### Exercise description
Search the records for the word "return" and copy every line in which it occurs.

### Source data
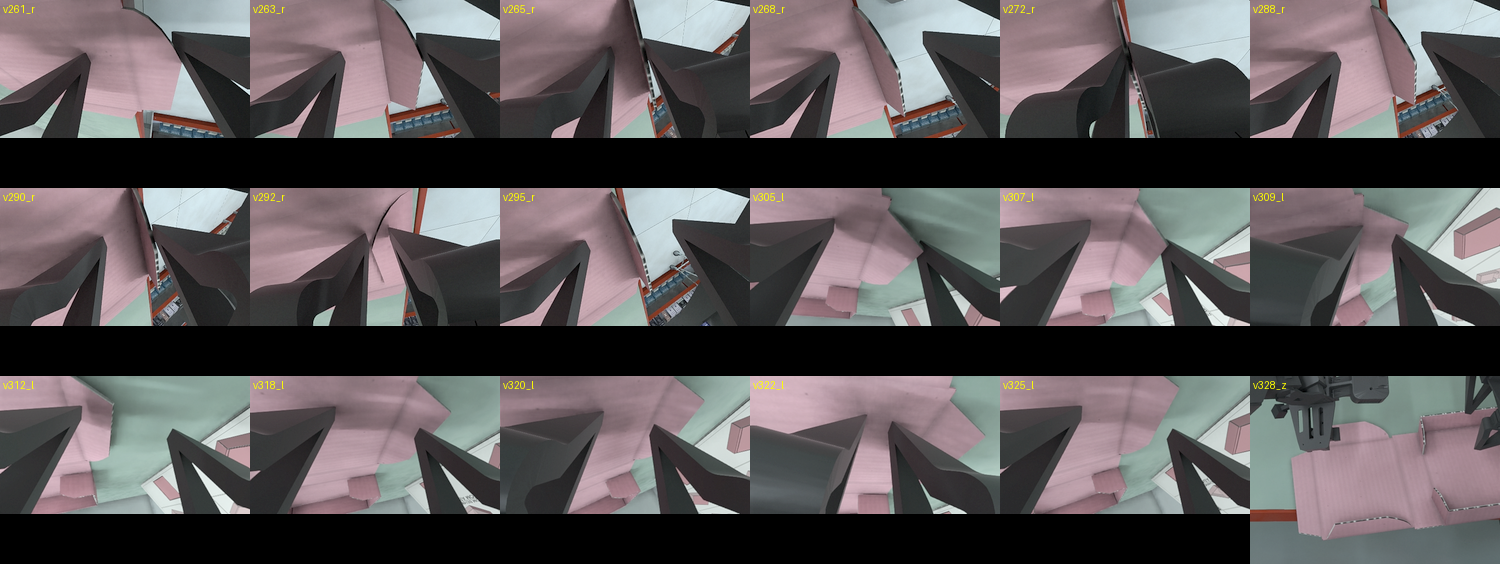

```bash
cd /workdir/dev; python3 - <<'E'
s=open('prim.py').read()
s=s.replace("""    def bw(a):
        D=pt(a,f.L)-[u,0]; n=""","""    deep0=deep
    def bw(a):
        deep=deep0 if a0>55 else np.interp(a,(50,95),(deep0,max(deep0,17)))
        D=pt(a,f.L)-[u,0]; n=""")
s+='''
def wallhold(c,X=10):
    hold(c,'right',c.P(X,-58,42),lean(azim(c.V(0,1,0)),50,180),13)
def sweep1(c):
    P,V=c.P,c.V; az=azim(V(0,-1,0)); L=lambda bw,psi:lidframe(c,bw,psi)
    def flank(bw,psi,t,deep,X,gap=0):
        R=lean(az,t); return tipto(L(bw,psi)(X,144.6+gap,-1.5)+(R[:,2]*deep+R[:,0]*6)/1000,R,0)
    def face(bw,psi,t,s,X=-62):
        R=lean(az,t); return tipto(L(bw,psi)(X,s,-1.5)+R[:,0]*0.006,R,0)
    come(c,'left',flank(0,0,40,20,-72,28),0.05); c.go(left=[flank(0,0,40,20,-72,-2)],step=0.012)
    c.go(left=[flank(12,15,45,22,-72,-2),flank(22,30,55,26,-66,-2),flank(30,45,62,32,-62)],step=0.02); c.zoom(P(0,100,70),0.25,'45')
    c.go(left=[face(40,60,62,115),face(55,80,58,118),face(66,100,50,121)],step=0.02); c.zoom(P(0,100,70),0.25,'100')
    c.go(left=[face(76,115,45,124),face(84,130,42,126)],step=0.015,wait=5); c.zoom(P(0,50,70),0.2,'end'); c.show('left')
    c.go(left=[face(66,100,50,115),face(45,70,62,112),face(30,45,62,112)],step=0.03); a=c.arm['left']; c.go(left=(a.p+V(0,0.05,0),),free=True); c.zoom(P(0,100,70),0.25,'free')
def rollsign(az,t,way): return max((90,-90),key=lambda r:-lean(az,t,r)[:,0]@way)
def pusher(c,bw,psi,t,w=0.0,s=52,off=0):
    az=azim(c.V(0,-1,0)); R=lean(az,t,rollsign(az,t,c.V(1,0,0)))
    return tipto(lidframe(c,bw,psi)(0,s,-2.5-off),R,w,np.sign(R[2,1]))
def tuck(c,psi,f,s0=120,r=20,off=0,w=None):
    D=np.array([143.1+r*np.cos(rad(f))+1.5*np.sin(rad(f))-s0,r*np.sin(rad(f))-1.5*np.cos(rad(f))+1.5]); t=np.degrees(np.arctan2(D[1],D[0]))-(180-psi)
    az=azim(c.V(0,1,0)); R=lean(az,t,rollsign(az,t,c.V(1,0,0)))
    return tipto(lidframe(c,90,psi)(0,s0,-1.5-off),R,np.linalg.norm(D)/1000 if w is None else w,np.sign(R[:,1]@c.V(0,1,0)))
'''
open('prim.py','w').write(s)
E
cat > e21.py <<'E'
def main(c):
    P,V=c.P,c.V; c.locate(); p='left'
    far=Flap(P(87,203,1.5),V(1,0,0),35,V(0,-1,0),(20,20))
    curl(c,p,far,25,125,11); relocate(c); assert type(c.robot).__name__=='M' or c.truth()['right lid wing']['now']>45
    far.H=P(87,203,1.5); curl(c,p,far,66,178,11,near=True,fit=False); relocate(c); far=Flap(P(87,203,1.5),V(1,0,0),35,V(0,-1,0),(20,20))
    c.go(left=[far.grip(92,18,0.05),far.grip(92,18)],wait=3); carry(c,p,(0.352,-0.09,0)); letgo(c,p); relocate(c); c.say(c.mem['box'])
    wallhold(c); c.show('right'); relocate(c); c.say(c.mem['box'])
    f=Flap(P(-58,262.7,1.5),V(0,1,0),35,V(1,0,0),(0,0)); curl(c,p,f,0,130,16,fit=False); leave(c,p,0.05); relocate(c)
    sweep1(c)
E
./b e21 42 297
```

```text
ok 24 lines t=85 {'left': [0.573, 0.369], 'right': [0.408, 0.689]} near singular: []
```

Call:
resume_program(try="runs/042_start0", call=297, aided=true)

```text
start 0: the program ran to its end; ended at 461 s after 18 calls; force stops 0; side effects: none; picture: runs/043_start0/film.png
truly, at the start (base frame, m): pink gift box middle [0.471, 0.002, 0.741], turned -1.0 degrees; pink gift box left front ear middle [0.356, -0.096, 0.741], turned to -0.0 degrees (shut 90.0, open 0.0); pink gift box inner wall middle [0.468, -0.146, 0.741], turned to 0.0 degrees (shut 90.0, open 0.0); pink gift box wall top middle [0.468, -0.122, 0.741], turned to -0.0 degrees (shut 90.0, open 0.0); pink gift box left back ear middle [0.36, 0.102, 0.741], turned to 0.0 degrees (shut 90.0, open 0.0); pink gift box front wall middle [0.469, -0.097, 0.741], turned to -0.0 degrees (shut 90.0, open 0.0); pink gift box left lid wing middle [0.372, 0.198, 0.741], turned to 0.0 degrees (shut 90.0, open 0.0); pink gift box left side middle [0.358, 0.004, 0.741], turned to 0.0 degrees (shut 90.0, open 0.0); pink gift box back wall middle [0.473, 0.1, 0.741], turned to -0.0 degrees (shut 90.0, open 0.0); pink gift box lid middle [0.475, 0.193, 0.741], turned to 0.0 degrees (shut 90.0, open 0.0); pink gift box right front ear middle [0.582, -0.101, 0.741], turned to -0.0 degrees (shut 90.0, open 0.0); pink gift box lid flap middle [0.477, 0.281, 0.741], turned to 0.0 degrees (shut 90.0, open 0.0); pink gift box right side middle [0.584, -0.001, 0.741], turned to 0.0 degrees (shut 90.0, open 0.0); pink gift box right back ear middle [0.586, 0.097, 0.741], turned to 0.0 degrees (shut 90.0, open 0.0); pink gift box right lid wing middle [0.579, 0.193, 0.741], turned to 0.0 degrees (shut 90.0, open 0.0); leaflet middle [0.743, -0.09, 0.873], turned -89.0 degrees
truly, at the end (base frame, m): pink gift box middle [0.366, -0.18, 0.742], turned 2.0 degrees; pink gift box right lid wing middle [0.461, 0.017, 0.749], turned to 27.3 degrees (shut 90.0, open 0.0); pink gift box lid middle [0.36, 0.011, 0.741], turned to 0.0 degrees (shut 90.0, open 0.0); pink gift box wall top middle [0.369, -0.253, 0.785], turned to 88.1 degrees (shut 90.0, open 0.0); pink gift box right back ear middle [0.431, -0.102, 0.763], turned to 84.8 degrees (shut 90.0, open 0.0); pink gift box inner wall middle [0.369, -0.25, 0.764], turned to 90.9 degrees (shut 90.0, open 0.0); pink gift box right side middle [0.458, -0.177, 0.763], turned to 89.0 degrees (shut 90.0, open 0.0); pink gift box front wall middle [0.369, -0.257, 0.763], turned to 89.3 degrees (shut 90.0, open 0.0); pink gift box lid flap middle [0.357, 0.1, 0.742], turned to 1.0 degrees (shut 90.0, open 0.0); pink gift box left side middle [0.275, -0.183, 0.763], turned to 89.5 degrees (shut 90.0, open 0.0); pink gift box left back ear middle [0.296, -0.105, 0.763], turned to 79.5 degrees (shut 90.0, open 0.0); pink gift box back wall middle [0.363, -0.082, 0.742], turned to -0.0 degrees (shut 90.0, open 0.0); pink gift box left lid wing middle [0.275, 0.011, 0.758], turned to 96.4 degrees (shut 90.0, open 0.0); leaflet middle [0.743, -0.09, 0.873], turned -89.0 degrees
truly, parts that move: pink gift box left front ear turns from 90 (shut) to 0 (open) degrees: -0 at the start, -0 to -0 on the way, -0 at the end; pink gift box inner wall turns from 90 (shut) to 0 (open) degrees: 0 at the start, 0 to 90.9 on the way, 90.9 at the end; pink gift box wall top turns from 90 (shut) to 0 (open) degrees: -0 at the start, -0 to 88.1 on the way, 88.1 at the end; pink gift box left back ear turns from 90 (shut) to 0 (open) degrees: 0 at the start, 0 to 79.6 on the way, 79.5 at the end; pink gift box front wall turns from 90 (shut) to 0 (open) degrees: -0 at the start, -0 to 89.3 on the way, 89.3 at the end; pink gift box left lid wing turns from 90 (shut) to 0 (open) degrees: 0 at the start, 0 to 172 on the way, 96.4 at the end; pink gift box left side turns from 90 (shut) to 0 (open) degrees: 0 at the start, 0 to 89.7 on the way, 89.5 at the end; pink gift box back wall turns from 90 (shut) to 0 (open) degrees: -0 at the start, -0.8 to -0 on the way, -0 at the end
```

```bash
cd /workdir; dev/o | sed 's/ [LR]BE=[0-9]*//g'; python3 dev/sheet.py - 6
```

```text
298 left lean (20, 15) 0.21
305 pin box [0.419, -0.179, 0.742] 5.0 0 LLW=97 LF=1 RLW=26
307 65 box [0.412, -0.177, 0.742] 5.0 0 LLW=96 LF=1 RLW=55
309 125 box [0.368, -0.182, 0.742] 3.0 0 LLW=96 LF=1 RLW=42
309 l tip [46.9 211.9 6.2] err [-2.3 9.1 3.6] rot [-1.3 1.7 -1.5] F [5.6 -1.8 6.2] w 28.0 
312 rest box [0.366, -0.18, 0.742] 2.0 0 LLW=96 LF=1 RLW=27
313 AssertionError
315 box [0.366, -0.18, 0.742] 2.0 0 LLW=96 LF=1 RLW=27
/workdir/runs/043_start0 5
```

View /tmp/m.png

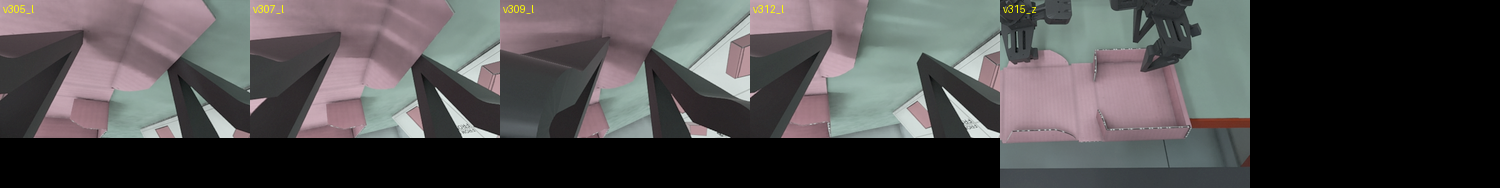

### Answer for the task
        R=lean(az,t); return tipto(L(bw,psi)(X,144.6+gap,-1.5)+(R[:,2]*deep+R[:,0]*6)/1000,R,0)
        R=lean(az,t); return tipto(L(bw,psi)(X,s,-1.5)+R[:,0]*0.006,R,0)
def rollsign(az,t,way): return max((90,-90),key=lambda r:-lean(az,t,r)[:,0]@way)
    return tipto(lidframe(c,bw,psi)(0,s,-2.5-off),R,w,np.sign(R[2,1]))
    return tipto(lidframe(c,90,psi)(0,s0,-1.5-off),R,np.linalg.norm(D)/1000 if w is None else w,np.sign(R[:,1]@c.V(0,1,0)))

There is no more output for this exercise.